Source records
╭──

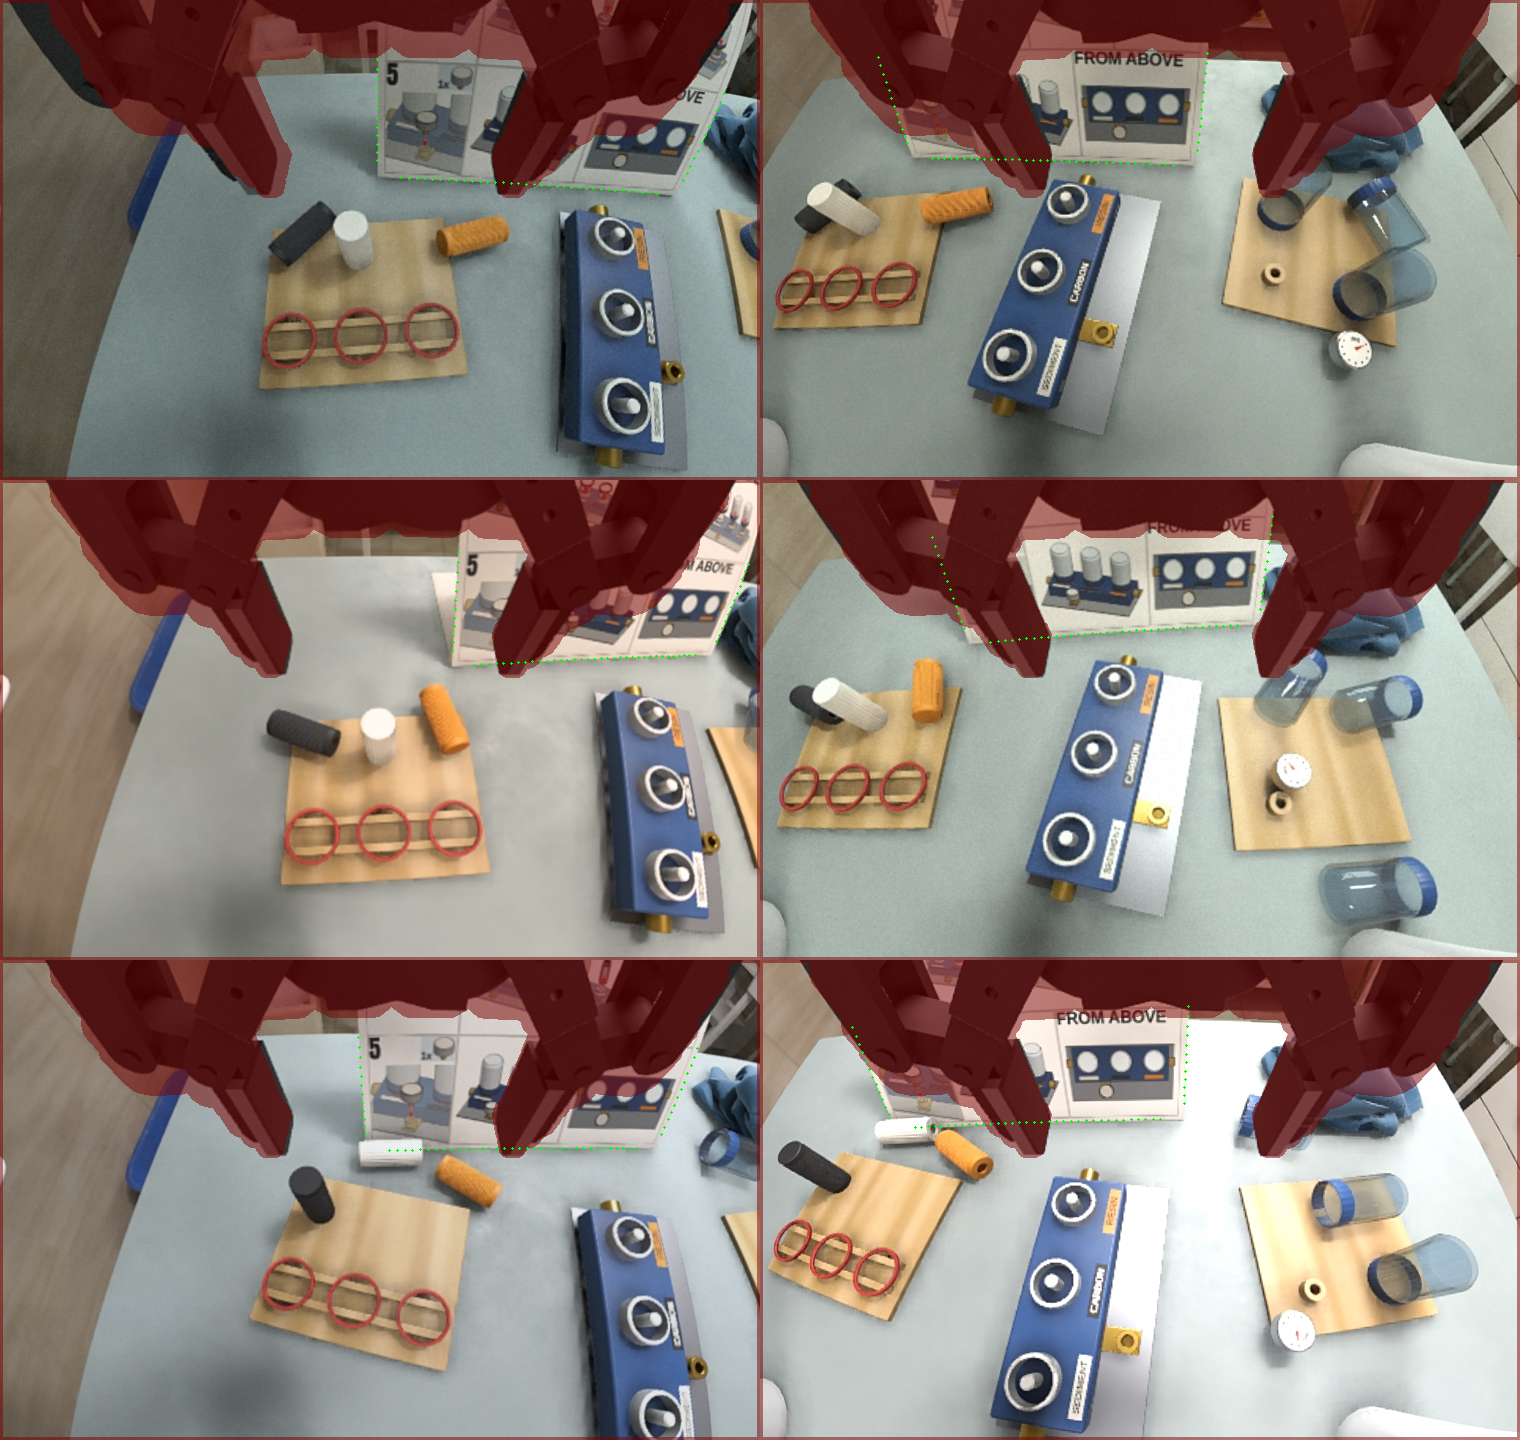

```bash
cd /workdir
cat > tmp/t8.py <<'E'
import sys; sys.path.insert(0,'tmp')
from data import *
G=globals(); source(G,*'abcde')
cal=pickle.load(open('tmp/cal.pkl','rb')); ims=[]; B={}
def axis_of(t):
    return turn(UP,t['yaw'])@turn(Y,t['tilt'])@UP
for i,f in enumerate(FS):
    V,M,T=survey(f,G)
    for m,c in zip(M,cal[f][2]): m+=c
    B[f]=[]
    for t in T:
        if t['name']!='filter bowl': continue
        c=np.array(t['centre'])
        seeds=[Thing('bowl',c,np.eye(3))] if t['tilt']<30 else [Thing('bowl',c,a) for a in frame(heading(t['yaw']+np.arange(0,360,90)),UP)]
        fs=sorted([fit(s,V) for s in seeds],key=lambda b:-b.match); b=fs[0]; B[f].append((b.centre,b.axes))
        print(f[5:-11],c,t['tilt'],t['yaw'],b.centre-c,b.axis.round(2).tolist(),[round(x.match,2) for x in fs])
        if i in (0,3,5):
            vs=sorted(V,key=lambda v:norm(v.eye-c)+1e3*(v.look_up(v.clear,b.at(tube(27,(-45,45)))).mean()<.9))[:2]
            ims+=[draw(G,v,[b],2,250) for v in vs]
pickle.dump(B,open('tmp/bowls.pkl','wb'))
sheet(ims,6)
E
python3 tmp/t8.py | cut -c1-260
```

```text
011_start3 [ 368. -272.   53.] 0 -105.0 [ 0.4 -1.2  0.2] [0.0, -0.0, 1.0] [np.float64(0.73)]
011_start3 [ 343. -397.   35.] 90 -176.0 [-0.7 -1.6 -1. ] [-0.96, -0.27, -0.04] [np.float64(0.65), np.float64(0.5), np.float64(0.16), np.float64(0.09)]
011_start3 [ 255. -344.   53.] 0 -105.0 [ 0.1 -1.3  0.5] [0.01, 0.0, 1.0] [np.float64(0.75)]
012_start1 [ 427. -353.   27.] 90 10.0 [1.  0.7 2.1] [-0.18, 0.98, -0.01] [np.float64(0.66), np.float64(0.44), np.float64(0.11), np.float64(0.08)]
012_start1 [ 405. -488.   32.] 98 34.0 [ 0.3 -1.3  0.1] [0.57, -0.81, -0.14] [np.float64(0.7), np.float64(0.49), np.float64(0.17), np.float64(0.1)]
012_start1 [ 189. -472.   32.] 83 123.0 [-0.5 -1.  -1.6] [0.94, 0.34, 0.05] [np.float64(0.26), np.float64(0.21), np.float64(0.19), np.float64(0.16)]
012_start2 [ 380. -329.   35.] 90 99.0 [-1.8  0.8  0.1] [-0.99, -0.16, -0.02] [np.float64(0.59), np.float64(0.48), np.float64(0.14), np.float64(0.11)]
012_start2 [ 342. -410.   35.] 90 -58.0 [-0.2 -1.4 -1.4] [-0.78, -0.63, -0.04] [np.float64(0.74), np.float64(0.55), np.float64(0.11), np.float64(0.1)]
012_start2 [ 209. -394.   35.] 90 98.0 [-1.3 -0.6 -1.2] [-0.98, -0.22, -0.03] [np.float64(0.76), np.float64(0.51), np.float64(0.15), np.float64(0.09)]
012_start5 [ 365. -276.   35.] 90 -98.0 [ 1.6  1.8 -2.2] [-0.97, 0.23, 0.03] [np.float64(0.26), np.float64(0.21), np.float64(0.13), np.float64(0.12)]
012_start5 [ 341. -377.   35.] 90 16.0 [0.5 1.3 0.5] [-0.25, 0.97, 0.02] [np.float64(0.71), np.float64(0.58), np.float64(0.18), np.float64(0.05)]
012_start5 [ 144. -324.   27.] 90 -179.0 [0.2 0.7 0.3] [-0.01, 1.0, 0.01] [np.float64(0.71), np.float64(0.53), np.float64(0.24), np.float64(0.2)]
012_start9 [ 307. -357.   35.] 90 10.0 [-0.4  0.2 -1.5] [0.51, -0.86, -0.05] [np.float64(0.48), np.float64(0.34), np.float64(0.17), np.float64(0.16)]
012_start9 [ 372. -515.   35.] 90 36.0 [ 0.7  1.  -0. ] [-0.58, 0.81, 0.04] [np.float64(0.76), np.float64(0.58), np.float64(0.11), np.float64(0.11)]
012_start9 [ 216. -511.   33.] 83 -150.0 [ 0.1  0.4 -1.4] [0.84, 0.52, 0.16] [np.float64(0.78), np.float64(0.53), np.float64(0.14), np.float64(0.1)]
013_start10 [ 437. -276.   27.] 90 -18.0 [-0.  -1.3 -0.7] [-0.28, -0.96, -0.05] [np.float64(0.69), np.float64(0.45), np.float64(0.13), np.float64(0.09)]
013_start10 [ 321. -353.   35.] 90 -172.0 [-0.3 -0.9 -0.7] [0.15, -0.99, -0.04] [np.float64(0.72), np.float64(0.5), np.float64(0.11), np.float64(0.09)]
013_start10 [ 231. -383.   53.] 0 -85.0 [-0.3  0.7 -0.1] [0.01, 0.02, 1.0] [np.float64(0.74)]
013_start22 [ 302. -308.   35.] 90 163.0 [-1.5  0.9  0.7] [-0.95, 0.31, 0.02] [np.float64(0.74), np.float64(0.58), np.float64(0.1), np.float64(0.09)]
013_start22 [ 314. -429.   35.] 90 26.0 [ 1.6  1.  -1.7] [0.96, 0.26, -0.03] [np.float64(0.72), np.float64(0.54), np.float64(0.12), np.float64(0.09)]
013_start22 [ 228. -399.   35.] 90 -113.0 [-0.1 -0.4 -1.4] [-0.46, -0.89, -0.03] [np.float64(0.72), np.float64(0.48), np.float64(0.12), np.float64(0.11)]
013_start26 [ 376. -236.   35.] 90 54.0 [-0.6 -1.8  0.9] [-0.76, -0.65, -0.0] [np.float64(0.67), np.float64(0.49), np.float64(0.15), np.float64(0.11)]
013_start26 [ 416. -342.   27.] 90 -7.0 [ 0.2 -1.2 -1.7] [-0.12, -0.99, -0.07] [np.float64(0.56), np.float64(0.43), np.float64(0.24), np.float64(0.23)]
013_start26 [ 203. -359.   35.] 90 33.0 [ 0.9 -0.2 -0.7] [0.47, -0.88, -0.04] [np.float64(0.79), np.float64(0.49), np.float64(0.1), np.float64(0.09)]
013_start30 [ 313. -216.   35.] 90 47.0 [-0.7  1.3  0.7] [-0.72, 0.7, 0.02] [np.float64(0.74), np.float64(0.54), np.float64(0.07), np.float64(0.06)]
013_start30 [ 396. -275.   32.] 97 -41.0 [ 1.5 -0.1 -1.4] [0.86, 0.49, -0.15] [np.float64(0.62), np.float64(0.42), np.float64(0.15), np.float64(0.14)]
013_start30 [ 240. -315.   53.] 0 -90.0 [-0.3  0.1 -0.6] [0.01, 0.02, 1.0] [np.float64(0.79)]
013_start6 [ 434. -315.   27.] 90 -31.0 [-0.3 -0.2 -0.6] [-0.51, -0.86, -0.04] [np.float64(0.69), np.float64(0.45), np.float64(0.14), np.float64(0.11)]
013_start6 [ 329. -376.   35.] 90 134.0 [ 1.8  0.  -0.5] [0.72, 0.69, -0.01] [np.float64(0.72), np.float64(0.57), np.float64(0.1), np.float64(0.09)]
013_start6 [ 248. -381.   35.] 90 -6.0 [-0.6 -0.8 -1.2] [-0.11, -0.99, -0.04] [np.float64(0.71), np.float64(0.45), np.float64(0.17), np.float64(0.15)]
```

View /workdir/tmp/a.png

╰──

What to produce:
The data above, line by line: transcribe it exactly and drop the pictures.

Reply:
```bash
cd /workdir
cat > tmp/t8.py <<'E'
import sys; sys.path.insert(0,'tmp')
from data import *
G=globals(); source(G,*'abcde')
cal=pickle.load(open('tmp/cal.pkl','rb')); ims=[]; B={}
def axis_of(t):
    return turn(UP,t['yaw'])@turn(Y,t['tilt'])@UP
for i,f in enumerate(FS):
    V,M,T=survey(f,G)
    for m,c in zip(M,cal[f][2]): m+=c
    B[f]=[]
    for t in T:
        if t['name']!='filter bowl': continue
        c=np.array(t['centre'])
        seeds=[Thing('bowl',c,np.eye(3))] if t['tilt']<30 else [Thing('bowl',c,a) for a in frame(heading(t['yaw']+np.arange(0,360,90)),UP)]
        fs=sorted([fit(s,V) for s in seeds],key=lambda b:-b.match); b=fs[0]; B[f].append((b.centre,b.axes))
        print(f[5:-11],c,t['tilt'],t['yaw'],b.centre-c,b.axis.round(2).tolist(),[round(x.match,2) for x in fs])
        if i in (0,3,5):
            vs=sorted(V,key=lambda v:norm(v.eye-c)+1e3*(v.look_up(v.clear,b.at(tube(27,(-45,45)))).mean()<.9))[:2]
            ims+=[draw(G,v,[b],2,250) for v in vs]
pickle.dump(B,open('tmp/bowls.pkl','wb'))
sheet(ims,6)
E
python3 tmp/t8.py | cut -c1-260
```

```text
011_start3 [ 368. -272.   53.] 0 -105.0 [ 0.4 -1.2  0.2] [0.0, -0.0, 1.0] [np.float64(0.73)]
011_start3 [ 343. -397.   35.] 90 -176.0 [-0.7 -1.6 -1. ] [-0.96, -0.27, -0.04] [np.float64(0.65), np.float64(0.5), np.float64(0.16), np.float64(0.09)]
011_start3 [ 255. -344.   53.] 0 -105.0 [ 0.1 -1.3  0.5] [0.01, 0.0, 1.0] [np.float64(0.75)]
012_start1 [ 427. -353.   27.] 90 10.0 [1.  0.7 2.1] [-0.18, 0.98, -0.01] [np.float64(0.66), np.float64(0.44), np.float64(0.11), np.float64(0.08)]
012_start1 [ 405. -488.   32.] 98 34.0 [ 0.3 -1.3  0.1] [0.57, -0.81, -0.14] [np.float64(0.7), np.float64(0.49), np.float64(0.17), np.float64(0.1)]
012_start1 [ 189. -472.   32.] 83 123.0 [-0.5 -1.  -1.6] [0.94, 0.34, 0.05] [np.float64(0.26), np.float64(0.21), np.float64(0.19), np.float64(0.16)]
012_start2 [ 380. -329.   35.] 90 99.0 [-1.8  0.8  0.1] [-0.99, -0.16, -0.02] [np.float64(0.59), np.float64(0.48), np.float64(0.14), np.float64(0.11)]
012_start2 [ 342. -410.   35.] 90 -58.0 [-0.2 -1.4 -1.4] [-0.78, -0.63, -0.04] [np.float64(0.74), np.float64(0.55), np.float64(0.11), np.float64(0.1)]
012_start2 [ 209. -394.   35.] 90 98.0 [-1.3 -0.6 -1.2] [-0.98, -0.22, -0.03] [np.float64(0.76), np.float64(0.51), np.float64(0.15), np.float64(0.09)]
012_start5 [ 365. -276.   35.] 90 -98.0 [ 1.6  1.8 -2.2] [-0.97, 0.23, 0.03] [np.float64(0.26), np.float64(0.21), np.float64(0.13), np.float64(0.12)]
012_start5 [ 341. -377.   35.] 90 16.0 [0.5 1.3 0.5] [-0.25, 0.97, 0.02] [np.float64(0.71), np.float64(0.58), np.float64(0.18), np.float64(0.05)]
012_start5 [ 144. -324.   27.] 90 -179.0 [0.2 0.7 0.3] [-0.01, 1.0, 0.01] [np.float64(0.71), np.float64(0.53), np.float64(0.24), np.float64(0.2)]
012_start9 [ 307. -357.   35.] 90 10.0 [-0.4  0.2 -1.5] [0.51, -0.86, -0.05] [np.float64(0.48), np.float64(0.34), np.float64(0.17), np.float64(0.16)]
012_start9 [ 372. -515.   35.] 90 36.0 [ 0.7  1.  -0. ] [-0.58, 0.81, 0.04] [np.float64(0.76), np.float64(0.58), np.float64(0.11), np.float64(0.11)]
012_start9 [ 216. -511.   33.] 83 -150.0 [ 0.1  0.4 -1.4] [0.84, 0.52, 0.16] [np.float64(0.78), np.float64(0.53), np.float64(0.14), np.float64(0.1)]
013_start10 [ 437. -276.   27.] 90 -18.0 [-0.  -1.3 -0.7] [-0.28, -0.96, -0.05] [np.float64(0.69), np.float64(0.45), np.float64(0.13), np.float64(0.09)]
013_start10 [ 321. -353.   35.] 90 -172.0 [-0.3 -0.9 -0.7] [0.15, -0.99, -0.04] [np.float64(0.72), np.float64(0.5), np.float64(0.11), np.float64(0.09)]
013_start10 [ 231. -383.   53.] 0 -85.0 [-0.3  0.7 -0.1] [0.01, 0.02, 1.0] [np.float64(0.74)]
013_start22 [ 302. -308.   35.] 90 163.0 [-1.5  0.9  0.7] [-0.95, 0.31, 0.02] [np.float64(0.74), np.float64(0.58), np.float64(0.1), np.float64(0.09)]
013_start22 [ 314. -429.   35.] 90 26.0 [ 1.6  1.  -1.7] [0.96, 0.26, -0.03] [np.float64(0.72), np.float64(0.54), np.float64(0.12), np.float64(0.09)]
013_start22 [ 228. -399.   35.] 90 -113.0 [-0.1 -0.4 -1.4] [-0.46, -0.89, -0.03] [np.float64(0.72), np.float64(0.48), np.float64(0.12), np.float64(0.11)]
013_start26 [ 376. -236.   35.] 90 54.0 [-0.6 -1.8  0.9] [-0.76, -0.65, -0.0] [np.float64(0.67), np.float64(0.49), np.float64(0.15), np.float64(0.11)]
013_start26 [ 416. -342.   27.] 90 -7.0 [ 0.2 -1.2 -1.7] [-0.12, -0.99, -0.07] [np.float64(0.56), np.float64(0.43), np.float64(0.24), np.float64(0.23)]
013_start26 [ 203. -359.   35.] 90 33.0 [ 0.9 -0.2 -0.7] [0.47, -0.88, -0.04] [np.float64(0.79), np.float64(0.49), np.float64(0.1), np.float64(0.09)]
013_start30 [ 313. -216.   35.] 90 47.0 [-0.7  1.3  0.7] [-0.72, 0.7, 0.02] [np.float64(0.74), np.float64(0.54), np.float64(0.07), np.float64(0.06)]
013_start30 [ 396. -275.   32.] 97 -41.0 [ 1.5 -0.1 -1.4] [0.86, 0.49, -0.15] [np.float64(0.62), np.float64(0.42), np.float64(0.15), np.float64(0.14)]
013_start30 [ 240. -315.   53.] 0 -90.0 [-0.3  0.1 -0.6] [0.01, 0.02, 1.0] [np.float64(0.79)]
013_start6 [ 434. -315.   27.] 90 -31.0 [-0.3 -0.2 -0.6] [-0.51, -0.86, -0.04] [np.float64(0.69), np.float64(0.45), np.float64(0.14), np.float64(0.11)]
013_start6 [ 329. -376.   35.] 90 134.0 [ 1.8  0.  -0.5] [0.72, 0.69, -0.01] [np.float64(0.72), np.float64(0.57), np.float64(0.1), np.float64(0.09)]
013_start6 [ 248. -381.   35.] 90 -6.0 [-0.6 -0.8 -1.2] [-0.11, -0.99, -0.04] [np.float64(0.71), np.float64(0.45), np.float64(0.17), np.float64(0.15)]
```

View /workdir/tmp/a.png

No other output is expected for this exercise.